Let's look at the last byte instead, sticking to built-in Python functions:

    from random import random
    from collections import defaultdict
    counters = defaultdict(int)
    for x in range(1000000):
        r = random()
        string = r.hex() # e.g., '0x1.c000000000000p+3'
        i = string.index('p')
        lastbyte = string[i - 1]
        counters[lastbyte] += 1
    for byte, c in sorted(counters.items()):
        print(byte, c)

with highly skewed output:

0 187891
1 31447
2 62451
3 31247
4 93683
5 31066
6 62588
7 31030
8 125074
9 31042
a 62429
b 31676
c 93564
d 31127
e 62338
f 31347

[amrali-eg]

Finally :)

import random
from collections import defaultdict

def unbiased_random():
    return (random.getrandbits(53) | 1) / 9007199254740992.0

counters = defaultdict(int)
for x in range(1000000):
    #r = random.random()
    r = unbiased_random()
    string = r.hex() # e.g., '0x1.c000000000000p+3'
    i = string.index('p')
    lastbyte = string[i - 1]
    counters[lastbyte] += 1
for byte, c in sorted(counters.items()):
    print(byte, c)

A nice uniform distribution:

0 62907
1 62211
2 62538
3 62681
4 62223
5 62398
6 62230
7 62183
8 62914
9 62635
a 62780
b 62323
c 62133
d 62253
e 62846
f 62745

[github-actions]

This PR is stale because it has been open for 30 days with no activity. If the CLA is not signed within 14 days, it will be closed. See also https://devguide.python.org/pullrequest/#licensing

[sweeneyde]

On one hand, this changes the expected value of random() from 1/2 - 2**-54 to 1/2 exactly:

from statistics import mean
>>> mean(x/4 for x in range(4)) # 3/8
0.375
>>> mean(x/8 for x in range(8)) # 7/16
0.4375
>>> mean(x/2**26 for x in range(2**26)) # (2**26-1)/2**27
0.4999999925494194
>>> mean((x|1)/4 for x in range(4))
0.5
>>> mean((x|1)/8 for x in range(8))
0.5
>>> mean((x|1)/2**26 for x in range(2**26))
0.5

# On my hypothetical superfast computer
>>>>>> mean(x/2**53 for x in range(2**53)) # (2**53-1)/2**54
0.49999999999999994
>>>>>> math.nextafter(0.5, 0.0)
0.49999999999999994
>>>>>> mean((x|1)/2**53 for x in range(2**53)) # (2**53-1)/2**54
0.5

On the other hand, it makes 0.0 impossible, which probably isn't ideal.
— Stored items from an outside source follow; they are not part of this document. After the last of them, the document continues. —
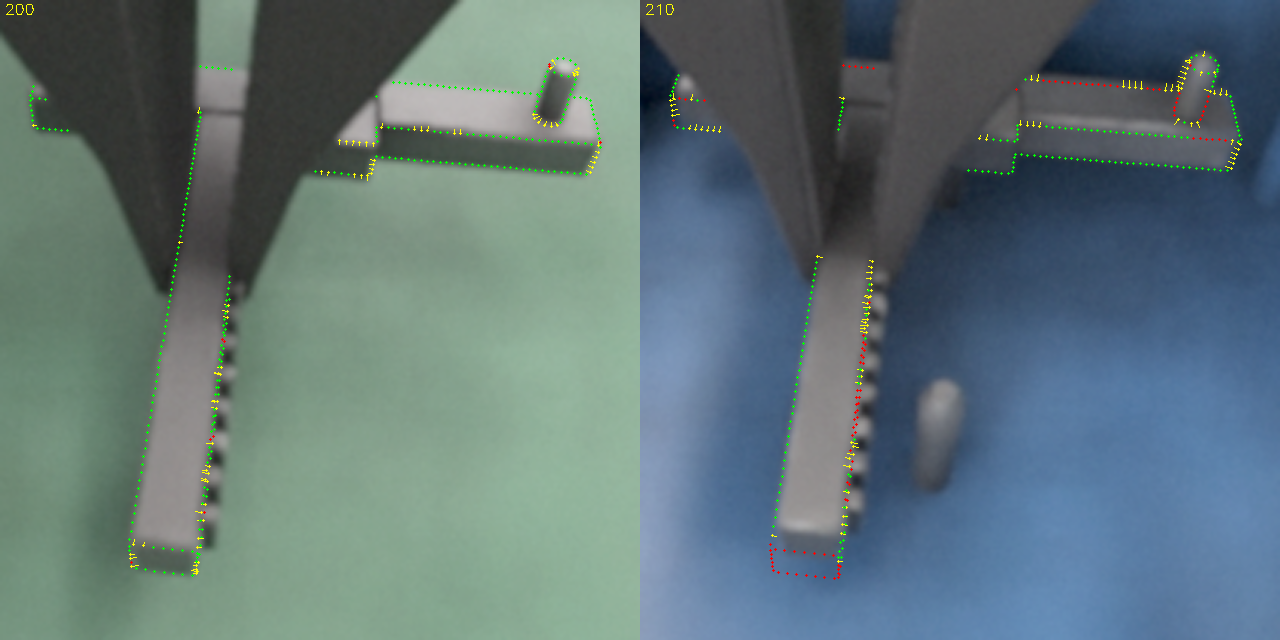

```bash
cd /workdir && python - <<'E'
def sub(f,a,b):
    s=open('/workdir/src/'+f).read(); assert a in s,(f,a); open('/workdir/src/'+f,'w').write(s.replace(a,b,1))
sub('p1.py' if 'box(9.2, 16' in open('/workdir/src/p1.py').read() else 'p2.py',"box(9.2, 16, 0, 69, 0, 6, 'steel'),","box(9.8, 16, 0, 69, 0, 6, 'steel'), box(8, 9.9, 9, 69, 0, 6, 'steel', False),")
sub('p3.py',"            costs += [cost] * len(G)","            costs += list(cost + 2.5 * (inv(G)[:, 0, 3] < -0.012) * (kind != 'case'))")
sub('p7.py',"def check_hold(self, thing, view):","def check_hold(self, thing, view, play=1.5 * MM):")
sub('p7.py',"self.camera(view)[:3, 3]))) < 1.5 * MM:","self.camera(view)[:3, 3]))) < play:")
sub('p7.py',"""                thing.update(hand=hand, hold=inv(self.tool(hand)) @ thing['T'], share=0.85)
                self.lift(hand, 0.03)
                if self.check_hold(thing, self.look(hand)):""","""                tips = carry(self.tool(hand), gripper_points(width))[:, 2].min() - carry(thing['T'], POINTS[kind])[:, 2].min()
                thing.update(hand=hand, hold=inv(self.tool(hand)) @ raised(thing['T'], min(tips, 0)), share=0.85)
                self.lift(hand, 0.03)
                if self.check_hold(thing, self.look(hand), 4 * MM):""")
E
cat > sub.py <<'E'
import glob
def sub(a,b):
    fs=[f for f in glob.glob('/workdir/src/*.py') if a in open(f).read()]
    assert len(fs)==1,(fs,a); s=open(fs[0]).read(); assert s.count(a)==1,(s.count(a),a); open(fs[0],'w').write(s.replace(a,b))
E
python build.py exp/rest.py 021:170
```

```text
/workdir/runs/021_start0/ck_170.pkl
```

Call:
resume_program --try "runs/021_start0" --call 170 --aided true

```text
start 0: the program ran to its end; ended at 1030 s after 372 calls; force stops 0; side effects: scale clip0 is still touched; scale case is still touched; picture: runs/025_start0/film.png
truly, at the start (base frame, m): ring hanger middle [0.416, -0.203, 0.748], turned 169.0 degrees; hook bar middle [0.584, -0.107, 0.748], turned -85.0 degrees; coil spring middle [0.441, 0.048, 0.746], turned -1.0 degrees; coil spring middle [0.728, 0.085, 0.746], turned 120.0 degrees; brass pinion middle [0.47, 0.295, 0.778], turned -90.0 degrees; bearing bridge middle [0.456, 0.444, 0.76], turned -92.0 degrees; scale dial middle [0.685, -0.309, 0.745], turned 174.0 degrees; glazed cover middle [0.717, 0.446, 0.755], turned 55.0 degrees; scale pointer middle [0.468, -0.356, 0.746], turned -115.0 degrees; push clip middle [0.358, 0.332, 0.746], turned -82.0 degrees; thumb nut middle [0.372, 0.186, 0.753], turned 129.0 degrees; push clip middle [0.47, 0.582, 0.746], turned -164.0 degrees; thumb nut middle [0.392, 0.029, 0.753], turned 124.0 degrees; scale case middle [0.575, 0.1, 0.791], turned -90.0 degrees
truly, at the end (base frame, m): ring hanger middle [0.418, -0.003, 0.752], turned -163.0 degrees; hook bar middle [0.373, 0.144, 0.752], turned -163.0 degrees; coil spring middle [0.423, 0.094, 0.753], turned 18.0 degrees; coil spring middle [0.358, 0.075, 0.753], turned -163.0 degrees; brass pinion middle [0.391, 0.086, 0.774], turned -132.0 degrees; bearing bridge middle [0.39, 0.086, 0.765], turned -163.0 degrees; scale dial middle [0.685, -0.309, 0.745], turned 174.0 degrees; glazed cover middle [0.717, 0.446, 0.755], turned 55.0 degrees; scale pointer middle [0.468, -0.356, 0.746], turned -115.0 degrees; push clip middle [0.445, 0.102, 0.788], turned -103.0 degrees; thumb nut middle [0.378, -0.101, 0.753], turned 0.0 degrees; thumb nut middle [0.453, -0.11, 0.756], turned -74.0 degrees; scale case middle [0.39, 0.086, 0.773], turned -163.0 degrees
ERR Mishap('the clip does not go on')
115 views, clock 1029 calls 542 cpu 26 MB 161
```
>>> (0 | 1) / 9007199254740992.0
1.1102230246251565e-16

Consistency across versions and implementations and the one less bit of entropy per float feel like more issues to me though, so my suggestion would be to leave the code as is. Anyone needing integer precision should use integer operations.

[tim-one]

I'm closing this, because there's really no chance it would be adopted. As mentioned before, we'd need extremely strong reason to change what random() returns across releases, and there's at best a weak "theoretical wish list" kind of benefit here, but also stronger drawbacks.

Note that while the mean would theoretically (although probably not measurably, in our lifetime) become 0.5, it would no longer be possible for random() to return 0.5. Or 0.25, 0.75, 0.125, or any other rational of the form I / 2**53 for I in range(0, 2**53, 2). It's not just 0.0 that would vanish from the possible outputs. Of course half the possible outputs would vanish regardless, but this systemically excludes the "simplest" outputs.